L’Assemblée nationale a adopté en première lecture une proposition visant à créer une nouvelle infraction pénale : le « contrôle coercitif ».
Ce concept est au centre du procès très médiatisé opposant le rappeur Nekfeu et son ex-femme.
Il s’agit d’une forme de violence domestique insidieuse et multiforme qui rend la (ou le) partenaire dépendante.

Mardi 28 janvier, les députés ont adopté en première lecture une proposition de loi visant à renforcer la lutte contre les violences envers les femmes et les enfants. Cette loi introduit notamment le concept de contrôle coercitif. Par la même occasion, elle crée une nouvelle infraction pénale punissant de trois ans d’emprisonnement et de 45.000 euros d’amende les auteurs.

Qu’est-ce que le contrôle coercitif ?

Théorisé dans les années 1950, lors de la guerre de Corée, ce phénomène touche également la sphère familiale, diffusé notamment par le sociologue américain Evan Stark. L’association Women For Women explique que le contrôle coercitif est « défini comme un acte délibéré ou un schéma comportemental de contrôle, de contrainte ou de menace utilisé par un individu contre une personne, un/e partenaire intime ou un/e ex-partenaire, dans le but de la rendre dépendante, subordonnée et/ou de la priver de sa liberté d’action« .

Dans un article publié sur le site spécialisé Psychology Today, la psychologue et psychothérapeute Anna Motz explique que les méthodes de contrôle coercitif « peuvent être insidieuses, engendrant chez la victime le sentiment qu’elle est entièrement responsable de la santé et du bien-être de son partenaire ». Elle implique des menaces de suicide ou de meurtre, mais aussi des menaces sur les proches, voire les enfants et une grande part de la manipulation psychologique. L’agresseur multiplie les comportements oppressifs, notamment dans le choix des vêtements ou en réduisant les interactions sociales. Autre tactique utilisée : une domination totale sur les questions financières, sociales et domestiques. 

L’objectif est toujours d’isoler la victime, la rendre complètement dépendante, coincée dans un cercle d’emprise et d’impuissance. « Evan Stark parle d’une prise en otage de l’intime : le conjoint agresseur, le plus souvent un homme, enferme sur quelques mois, parfois sur des années, sa victime dans une cage dont les barreaux sont, la plupart du temps, invisibles« , souligne Laurène Daycard, journaliste et autrice de Nos absentes : à l’origine des féminicides, interrogée par Le HuffPost. Et comme le rappelle Anna Motz, pour ces femmes, partir est le point de risque le plus élevé. D’où l’importance de légiférer sur ce concept pour les protéger et mieux saisir le climat conjugal, mais aussi prévenir les drames.
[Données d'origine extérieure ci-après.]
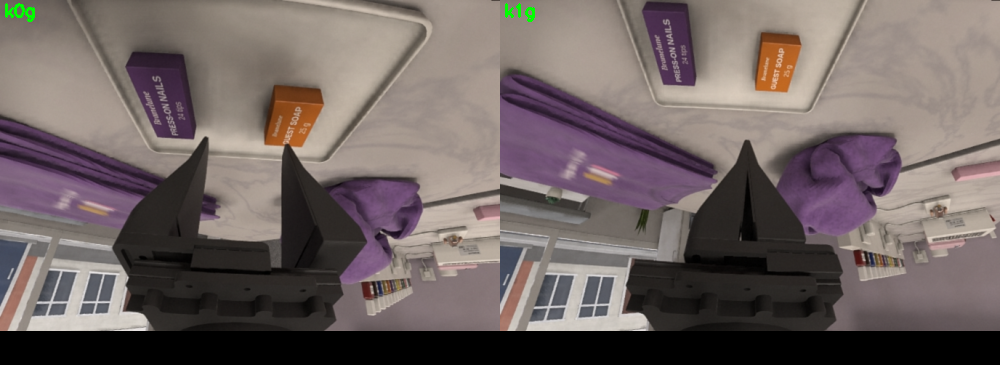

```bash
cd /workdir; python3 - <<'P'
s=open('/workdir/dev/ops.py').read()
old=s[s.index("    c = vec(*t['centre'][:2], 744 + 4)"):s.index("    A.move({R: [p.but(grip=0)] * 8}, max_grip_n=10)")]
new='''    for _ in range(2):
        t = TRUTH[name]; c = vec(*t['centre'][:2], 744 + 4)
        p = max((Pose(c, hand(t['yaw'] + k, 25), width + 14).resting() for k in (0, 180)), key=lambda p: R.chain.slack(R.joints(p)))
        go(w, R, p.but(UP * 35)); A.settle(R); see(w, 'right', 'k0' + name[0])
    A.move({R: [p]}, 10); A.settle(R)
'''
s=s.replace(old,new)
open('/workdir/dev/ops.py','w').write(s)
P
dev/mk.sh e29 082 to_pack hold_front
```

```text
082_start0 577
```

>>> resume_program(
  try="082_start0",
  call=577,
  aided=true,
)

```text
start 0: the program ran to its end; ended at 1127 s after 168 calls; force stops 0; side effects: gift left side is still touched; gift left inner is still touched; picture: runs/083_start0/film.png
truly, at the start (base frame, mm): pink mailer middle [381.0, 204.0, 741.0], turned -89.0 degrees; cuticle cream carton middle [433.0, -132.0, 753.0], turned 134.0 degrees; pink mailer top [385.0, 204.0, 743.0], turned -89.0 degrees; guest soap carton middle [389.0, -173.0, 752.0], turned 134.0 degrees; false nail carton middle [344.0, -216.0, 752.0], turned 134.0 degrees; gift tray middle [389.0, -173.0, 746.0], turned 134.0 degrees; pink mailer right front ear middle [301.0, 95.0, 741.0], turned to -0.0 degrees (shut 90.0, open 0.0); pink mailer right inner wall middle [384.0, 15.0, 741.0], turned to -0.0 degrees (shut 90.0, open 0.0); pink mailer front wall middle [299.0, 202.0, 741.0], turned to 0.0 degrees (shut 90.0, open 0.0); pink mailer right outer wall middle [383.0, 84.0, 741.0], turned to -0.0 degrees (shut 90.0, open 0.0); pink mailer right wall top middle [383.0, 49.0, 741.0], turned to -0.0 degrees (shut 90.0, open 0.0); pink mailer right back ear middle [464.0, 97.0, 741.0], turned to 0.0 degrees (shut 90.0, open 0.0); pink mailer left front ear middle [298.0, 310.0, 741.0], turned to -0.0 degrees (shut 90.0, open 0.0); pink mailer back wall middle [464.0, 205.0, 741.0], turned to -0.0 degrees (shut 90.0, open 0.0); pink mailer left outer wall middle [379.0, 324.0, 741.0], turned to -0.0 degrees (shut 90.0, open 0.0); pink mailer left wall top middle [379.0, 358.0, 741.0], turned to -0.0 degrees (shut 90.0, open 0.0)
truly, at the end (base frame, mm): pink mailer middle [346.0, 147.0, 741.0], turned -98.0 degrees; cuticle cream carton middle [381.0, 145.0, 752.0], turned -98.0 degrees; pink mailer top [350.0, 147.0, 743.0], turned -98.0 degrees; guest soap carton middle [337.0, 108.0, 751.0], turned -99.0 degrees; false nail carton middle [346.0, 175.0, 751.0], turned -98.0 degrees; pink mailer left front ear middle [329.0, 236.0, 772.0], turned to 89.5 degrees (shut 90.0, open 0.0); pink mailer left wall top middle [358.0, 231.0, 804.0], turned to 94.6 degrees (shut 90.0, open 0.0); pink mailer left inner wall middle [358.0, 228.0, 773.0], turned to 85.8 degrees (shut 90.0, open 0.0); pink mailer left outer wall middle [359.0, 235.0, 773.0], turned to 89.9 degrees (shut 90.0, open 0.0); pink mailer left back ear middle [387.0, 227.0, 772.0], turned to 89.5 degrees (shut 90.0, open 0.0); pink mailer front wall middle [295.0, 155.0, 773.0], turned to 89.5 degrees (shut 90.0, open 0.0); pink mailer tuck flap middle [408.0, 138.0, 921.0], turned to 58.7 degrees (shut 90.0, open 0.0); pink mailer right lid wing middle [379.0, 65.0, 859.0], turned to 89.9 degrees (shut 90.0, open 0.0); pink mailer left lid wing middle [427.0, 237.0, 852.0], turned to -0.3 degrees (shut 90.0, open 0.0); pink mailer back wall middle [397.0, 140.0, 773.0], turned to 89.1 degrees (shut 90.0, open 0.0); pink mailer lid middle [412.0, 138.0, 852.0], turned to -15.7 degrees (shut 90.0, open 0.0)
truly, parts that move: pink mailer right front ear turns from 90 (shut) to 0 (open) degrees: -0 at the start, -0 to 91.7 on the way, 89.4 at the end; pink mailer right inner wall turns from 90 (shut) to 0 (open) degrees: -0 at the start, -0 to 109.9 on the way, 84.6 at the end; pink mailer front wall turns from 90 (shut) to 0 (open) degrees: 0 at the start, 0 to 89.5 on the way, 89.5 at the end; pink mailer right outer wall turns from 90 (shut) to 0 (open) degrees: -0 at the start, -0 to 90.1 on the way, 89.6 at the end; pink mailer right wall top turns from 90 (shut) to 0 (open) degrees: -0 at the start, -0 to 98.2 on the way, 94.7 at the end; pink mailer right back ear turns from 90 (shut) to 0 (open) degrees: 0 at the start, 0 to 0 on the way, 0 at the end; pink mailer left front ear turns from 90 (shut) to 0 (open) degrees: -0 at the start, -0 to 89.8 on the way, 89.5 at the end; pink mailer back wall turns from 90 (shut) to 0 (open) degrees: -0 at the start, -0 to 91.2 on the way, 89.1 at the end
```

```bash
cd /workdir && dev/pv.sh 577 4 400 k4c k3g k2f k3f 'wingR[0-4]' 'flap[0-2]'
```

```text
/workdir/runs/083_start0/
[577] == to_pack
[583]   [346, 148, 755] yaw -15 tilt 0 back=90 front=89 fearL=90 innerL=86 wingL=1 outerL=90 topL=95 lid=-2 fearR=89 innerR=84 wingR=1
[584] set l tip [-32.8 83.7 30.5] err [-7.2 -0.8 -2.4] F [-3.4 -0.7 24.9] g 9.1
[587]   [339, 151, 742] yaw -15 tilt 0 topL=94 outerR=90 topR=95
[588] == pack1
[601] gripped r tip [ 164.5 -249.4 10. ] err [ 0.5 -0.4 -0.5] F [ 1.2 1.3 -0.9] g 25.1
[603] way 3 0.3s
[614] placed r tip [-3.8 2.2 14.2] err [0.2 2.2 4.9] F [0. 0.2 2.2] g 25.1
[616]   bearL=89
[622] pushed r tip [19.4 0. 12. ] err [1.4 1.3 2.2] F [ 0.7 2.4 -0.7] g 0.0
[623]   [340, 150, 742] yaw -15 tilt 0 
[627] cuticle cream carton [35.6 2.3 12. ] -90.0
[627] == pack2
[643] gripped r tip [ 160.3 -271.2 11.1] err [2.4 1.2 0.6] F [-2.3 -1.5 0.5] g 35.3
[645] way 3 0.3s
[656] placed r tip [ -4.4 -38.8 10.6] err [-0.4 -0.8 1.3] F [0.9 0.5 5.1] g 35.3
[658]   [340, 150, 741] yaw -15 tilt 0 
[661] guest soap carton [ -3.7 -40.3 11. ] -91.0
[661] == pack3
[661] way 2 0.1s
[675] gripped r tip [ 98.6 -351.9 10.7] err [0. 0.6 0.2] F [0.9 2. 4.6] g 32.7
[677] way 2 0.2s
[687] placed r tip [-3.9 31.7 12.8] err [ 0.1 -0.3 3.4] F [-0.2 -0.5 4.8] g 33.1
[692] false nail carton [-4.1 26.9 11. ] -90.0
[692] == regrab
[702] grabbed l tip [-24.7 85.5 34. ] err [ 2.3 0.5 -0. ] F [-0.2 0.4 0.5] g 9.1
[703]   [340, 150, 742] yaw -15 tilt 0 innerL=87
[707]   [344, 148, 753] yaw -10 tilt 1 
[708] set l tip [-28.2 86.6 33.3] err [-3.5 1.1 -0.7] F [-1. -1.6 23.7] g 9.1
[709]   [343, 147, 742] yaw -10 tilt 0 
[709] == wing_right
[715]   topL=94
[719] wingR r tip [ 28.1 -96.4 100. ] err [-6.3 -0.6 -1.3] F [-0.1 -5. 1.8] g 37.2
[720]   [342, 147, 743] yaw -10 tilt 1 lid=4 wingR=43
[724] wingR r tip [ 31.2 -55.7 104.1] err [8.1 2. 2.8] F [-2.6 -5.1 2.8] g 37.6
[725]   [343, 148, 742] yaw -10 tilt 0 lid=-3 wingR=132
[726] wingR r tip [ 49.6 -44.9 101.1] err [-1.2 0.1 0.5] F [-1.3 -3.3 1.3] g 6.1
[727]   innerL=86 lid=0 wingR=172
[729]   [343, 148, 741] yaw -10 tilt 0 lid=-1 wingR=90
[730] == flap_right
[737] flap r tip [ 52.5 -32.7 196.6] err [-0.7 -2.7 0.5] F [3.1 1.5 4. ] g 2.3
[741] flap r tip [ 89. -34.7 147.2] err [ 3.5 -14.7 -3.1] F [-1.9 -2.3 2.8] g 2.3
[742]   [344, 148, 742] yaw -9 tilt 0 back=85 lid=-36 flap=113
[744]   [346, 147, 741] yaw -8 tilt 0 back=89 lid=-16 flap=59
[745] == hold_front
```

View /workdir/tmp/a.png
Comme le soulignent les associations féministes, les féminicides passent par le contrôle coercitif.

La justice confrontée à un cas de contrôle coercitif

Le concept de contrôle coercitif est au centre d’un procès très médiatique : Nekfeu et son ex-femme s’accusent mutuellement de contrôle coercitif. Dans une longue enquête du journal Le Monde, l’ex-compagne accuse le rappeur de « violence multiforme« , psychologique, physique et sexuelle. Elle explique que durant leur relation, il avait un contrôle sur « ses tenues, son maquillage, ses sorties, son activité professionnelle, les hommes qu’elle peut fréquenter – aucun, d’après elle – et ses réseaux sociaux« . Elle ajoute « je n’avais plus d’âme, plus de vie, plus de personnalité. J’étais vampirisée, dépossédée de mon identité« . Ce à quoi, Nekfeu a répondu : « C’est elle qui a exercé son contrôle coercitif sur moi. Elle m’a isolé de ma famille, de mes proches pendant un an. Cette relation était très immature. C’est un traumatisme pour moi. À cause de cette histoire, je n’ai pas sorti d’album depuis plus de cinq ans« . En attendant l’inscription définitive du concept dans la loi, l’avocate de l’ex-femme compte s’appuyer sur la jurisprudence. En janvier 2024, la cour d’appel de Poitiers a, en effet, rendu cinq arrêts différents consacrant le contrôle coercitif.